Vacondio: adesso l’agroalimentare tiene, ma il futuro è incerto
Ivano Vacondio, Presidente Fedralimentare
“Se questa situazione di emergenza dovesse persistere, fra uno o due mesi potremmo correre il rischio di non importare quei prodotti che non produciamo abbastanza, come carne e latte e soprattutto cereali. Il nostro Paese importa quasi il 50% di grano tenero e duro che serve per fare il pane, la pasta, i biscotti, i dolci o i prodotti da forno“.
Con Ivano Vacondio, presidente di Federalimentare, facciamo il punto sullo stato attuale del settore e su come le imprese stanno vivendo questa grave emergenza.
Lanciato l’allarme per il futuro, Vacondio vuole però essere realista.
“Al momento non abbiamo problemi a rifornire la rete di vendita.

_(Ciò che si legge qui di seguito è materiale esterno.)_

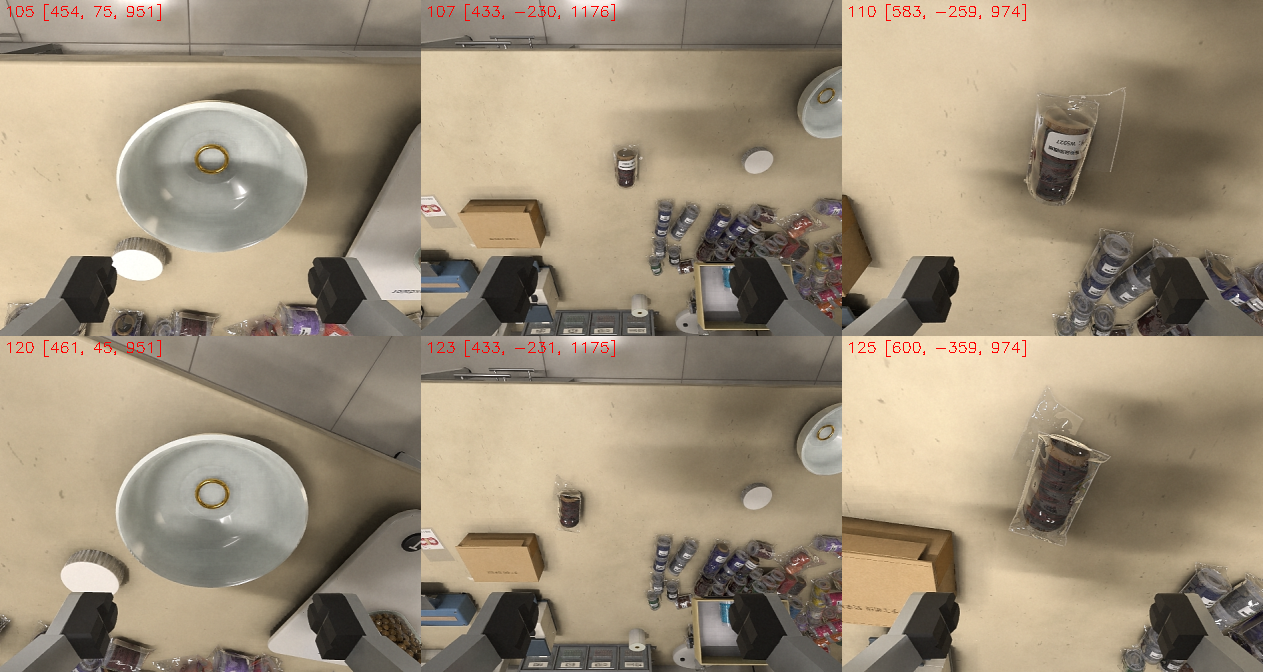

Come Federalimentare lo abbiamo detto più volte. Ad oggi è tutto sotto controllo, supermercati e negozi di prodotti alimentari sono ben forniti, al punto che mi sento di dire che il food è il settore che sta tenendo in piedi questo Paese, oltre ovviamente ai presidi sanitari che sono fondamentali. Abbiamo scorte più che sufficienti che riguardano il 75% delle materie prime nazionali. Al momento nessuna delle nostre fabbriche è ferma, la produzione va avanti, cibi e alimenti sono regolarmente nei negozi“.
Il Presidente di Federalimentare poi fa i conti con quello che sta succedendo, soprattutto sul fronte della tenuta economica delle imprese:
“Il fattore Coronavirus sta ribaltando le previsioni di accelerazione nel 2020 trasformandolo rapidamente in un anno debole, anomalo e interlocutorio, per il momento difficile da decifrare. Lo scenario è a tinte fosche: la somma del fatturato delle industrie alimentari delle 4 regioni maggiormente coinvolte – Piemonte, Lombardia, Veneto ed Emilia Romagna – rappresenta i due terzi del fatturato di settore. È evidente che anche un leggero rallentamento delle attività in questo perimetro operativo si ripercuote in modo pesante a livello nazionale.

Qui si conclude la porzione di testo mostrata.